United States District Court, Southern District of Florida
Apr 22, 2022
20-23169-CIV-COOKE/GOODMAN (S.D. Fla. Apr. 22, 2022)

Opinion

20-23169-CIV-COOKE/GOODMAN

04-22-2022

MARY ANN GUZY, Plaintiff, v. QBE SPECIALTY INSURANCE COMPANY, Defendant.

Marcia G. Cooke All counsel of record


Marcia G. Cooke All counsel of record

ORDER DENYING PLAINTIFF'S MOTION TO STAY LITIGATION ON ATTORNEY'S FEES AND COSTS PENDING APPEAL

JONATHAN GOODMAN, UNITED STATES MAGISTRATE JUDGE

In this breach of contract action, the insured, Mary Ann Guzy (“Plaintiff” or “Guzy”), moves to stay litigation on her insurer's, QBE Specialty Insurance Company (“QBE” or “Defendant”), request for attorney's fees and costs while Plaintiff's appeal is pending before the United States Court of Appeals for the Eleventh Circuit. [ECF No. 89]. United States District Judge Marcia G. Cooke referred Plaintiff's motion to stay to the Undersigned for “appropriate resolution in accordance with 28 U.S.C. §§ 636(b)(1)(A) and (B).” [ECF No. 95].

For the reasons set forth below, the Undersigned denies Plaintiff's motion to stay litigation on attorney's fees and costs pending appeal.

I. Background

As stated in Judge Cooke's Order on Motion to Dismiss [ECF No. 80], Plaintiff is the owner of a residential property insured by Defendant. Plaintiff initially sued Defendant in 2018 for breach of an insurance policy involving a claim for water damage to Plaintiff's property which occurred in 2016. Guzy v. QBE Specialty Insurance Company, Case No. 18-cv-24691-DLG (S.D. Fla. Nov. 8, 2018). Following a joint stipulation by the parties, the Court dismissed the 2018 lawsuit without prejudice in September 2019.

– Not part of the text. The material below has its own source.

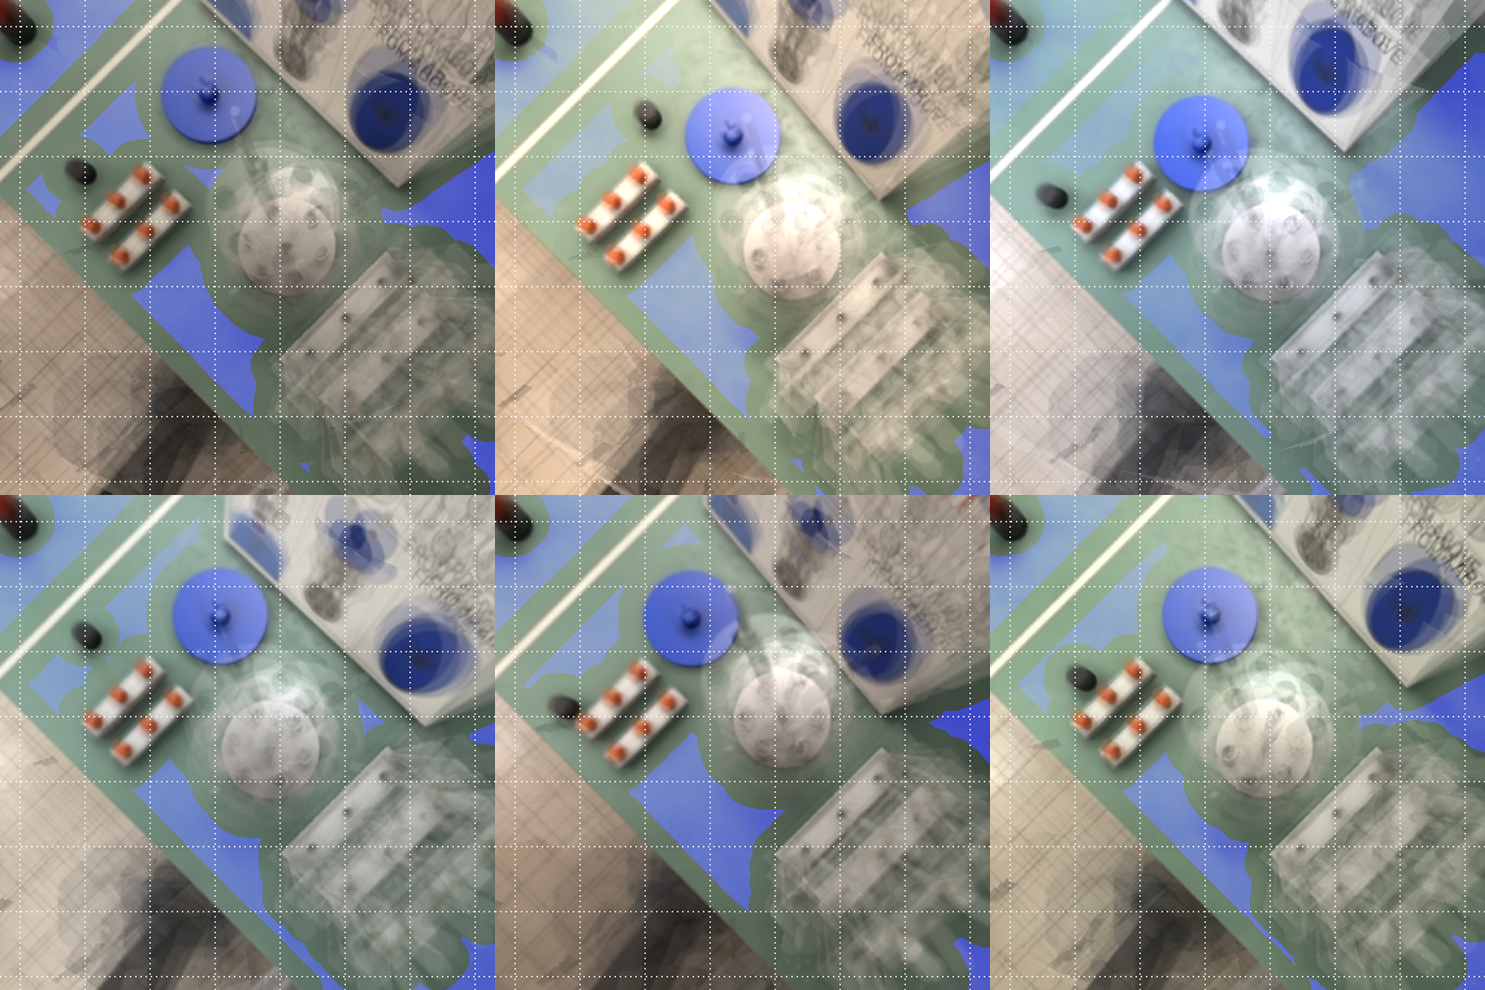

In December 2019, the parties entered into an appraisal agreement. The parties participated in the appraisal process. However, in June 2020, Plaintiff withdrew from the appraisal process after advising the appraisal panel that QBE had purportedly violated the terms of the appraisal agreement.

In July 2020, Plaintiff filed the instant action. The Second Amended Complaint asserted two breach of contract claims based on QBE's alleged violations of the appraisal agreement and the insurance policy. [ECF No. 56].

QBE moved to dismiss Plaintiff's Second Amended Complaint for failure to state a claim. [ECF No. 59]. On February 1, 2022, Judge Cooke dismissed with prejudice Plaintiff's Second Amended Complaint, finding that “Guzy ha[d] not stated a claim that QBE breached the appraisal agreement by having the appraisal panel consider damages occurring after November or December 2016” and that “because . . . Guzy ha[d] not demonstrated a breach of the appraisal agreement, she [could not] show a breach of the underlying policy.” [ECF No. 80].

Having prevailed on its motion to dismiss, Defendant now seeks to recover attorney's fees and costs. Plaintiff appealed Judge Cooke's Order and moves to stay fees and costs litigation while her appeal is pending. [ECF Nos. 80; 83; 89]. Defendant filed a response in opposition and Plaintiff filed an optional reply. [ECF Nos. 97-98].

II. Analysis

“The filing of a notice of appeal is an event of jurisdictional significance-it confers jurisdiction on the court of appeals and divests the district court of its control over those aspects of the case involved in the appeal.” Griggs v. Provident Consumer Disc. Co., 459 U.S. 56, 58 (1982). At the same time, a district court “retain[s] jurisdiction to consider motions that are collateral to the matters on appeal, ” such as fees and costs motions. Briggs v. Briggs, 260 Fed.Appx. 164, 165 (11th Cir. 2007).

District courts have discretion to stay consideration of fees and costs during the pendency of an appeal. See Fed. R. Civ. P. 54, Advisory Committee Notes (1993 Amendments) (“If an appeal on the merits of the case is taken, the court may rule on the claim for fees, may defer its ruling on the motion, or may deny the motion without prejudice, directing under subdivision (d)(2)(B) a new period for filing after the appeal has been resolved. A notice of appeal does not extend the time for filing a fee claim based on the initial judgment, but the court under subdivision (d)(2)(B) may effectively extend the period by permitting claims to be filed after resolution of the appeal.”).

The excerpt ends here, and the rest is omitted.